Страница 11 из 40
– Продолжайте, продолжайте, – промолвил Жан Робер, – я вас слушаю.
– Хорошо. Что сказали бы вы о человеке, который вздумал бы изучать сердце человеческое в сумасшедшем доме? Не правда ли, вы могли бы принять и его самого за сумасшедшего? А между тем, вы сами только что сделали то же самое. Послушайте, мосье Жан Робер, нас свел случай, а жизнь, может быть, сейчас же разъединит нас так, что мы никогда больше не увидимся… Так позвольте мне дать вам один совет. Вероятно, я кажусь вам очень навязчивым?

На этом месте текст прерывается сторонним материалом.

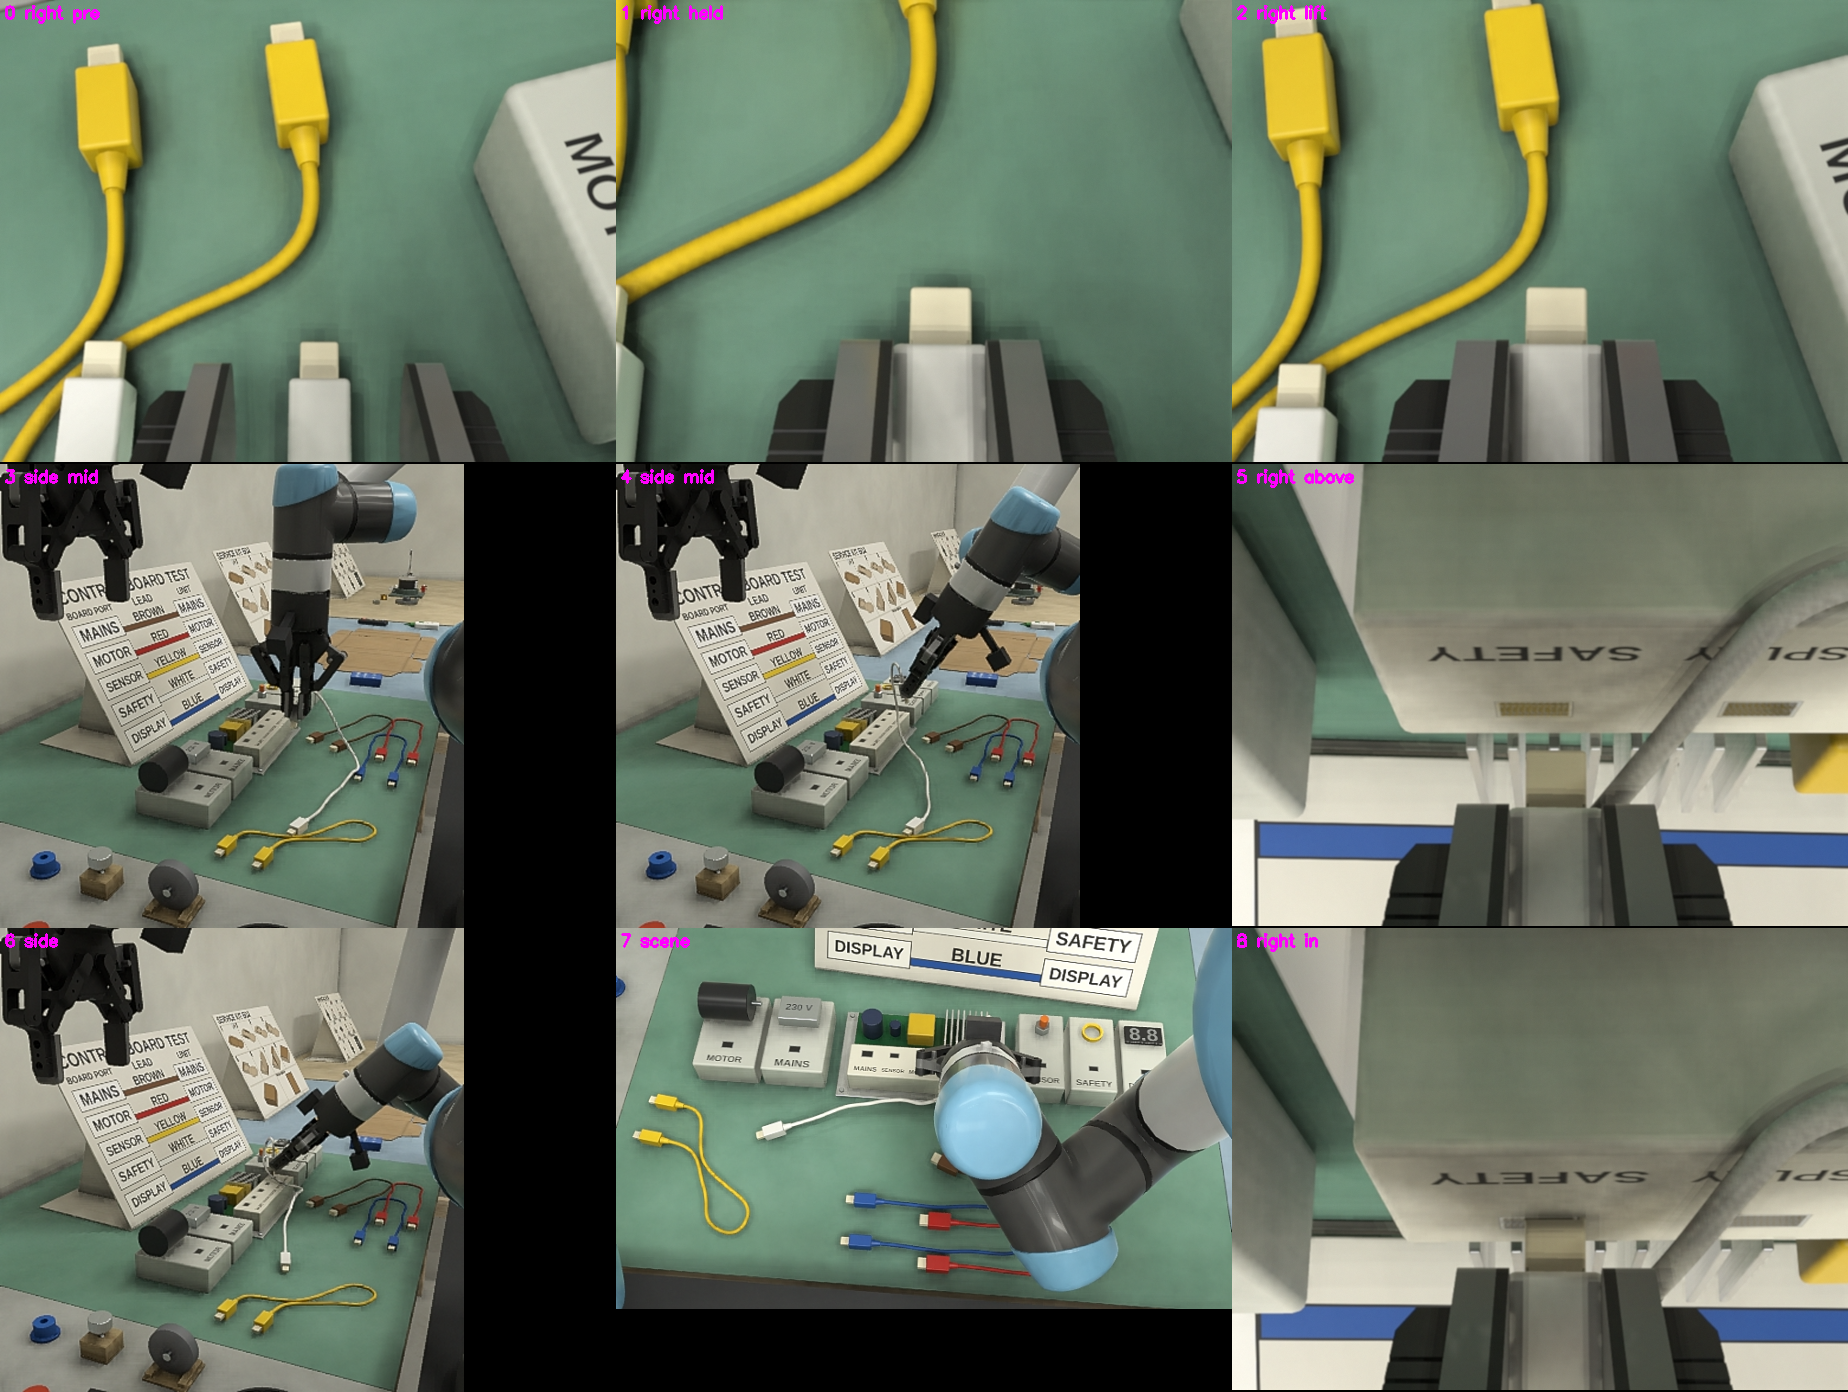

– О, нет! Клянусь вам, нисколько!
– Да, если хотите, я сам сочиняю роман.
– Вы??!
– Да, да, но, успокойтесь, – это не из тех романов, которые печатают, – я конкурировать с вами не стану. Я хотел только сказать вам этим, что и я также имел претензию быть наблюдателем. Романы, многоуважаемый поэт, сочиняет само общество. Ищите у себя в мозгу, терзайте свое воображение три месяца, полгода, целый год и все-таки не создадите ничего подобного тому, что случайность, фатум или провидение – называйте это как хотите – создает в несколько мгновений, что оно связывает и развязывает в одну ночь и в особенности в таком городе, как Париж. Есть у вас сюжет для вашего романа?
– Нет, нет еще. К вещам театральным я отношусь гораздо смелее, – они почти не смущают меня. Меня привлекают романы с их эпизодами, перипетиями и лестницами от низших до высочайших ступеней общества, роман с будуаром принцессы и мансардой простой ремесленницы, с Тюильри и тапи-франком, вроде того, в котором мы сидим теперь, с Нотр-Дам и Гревской площадью. Признаюсь вам, я с некоторым ужасом отступаю перед огромным трудом, который представляется целым миром, мне остается надеяться…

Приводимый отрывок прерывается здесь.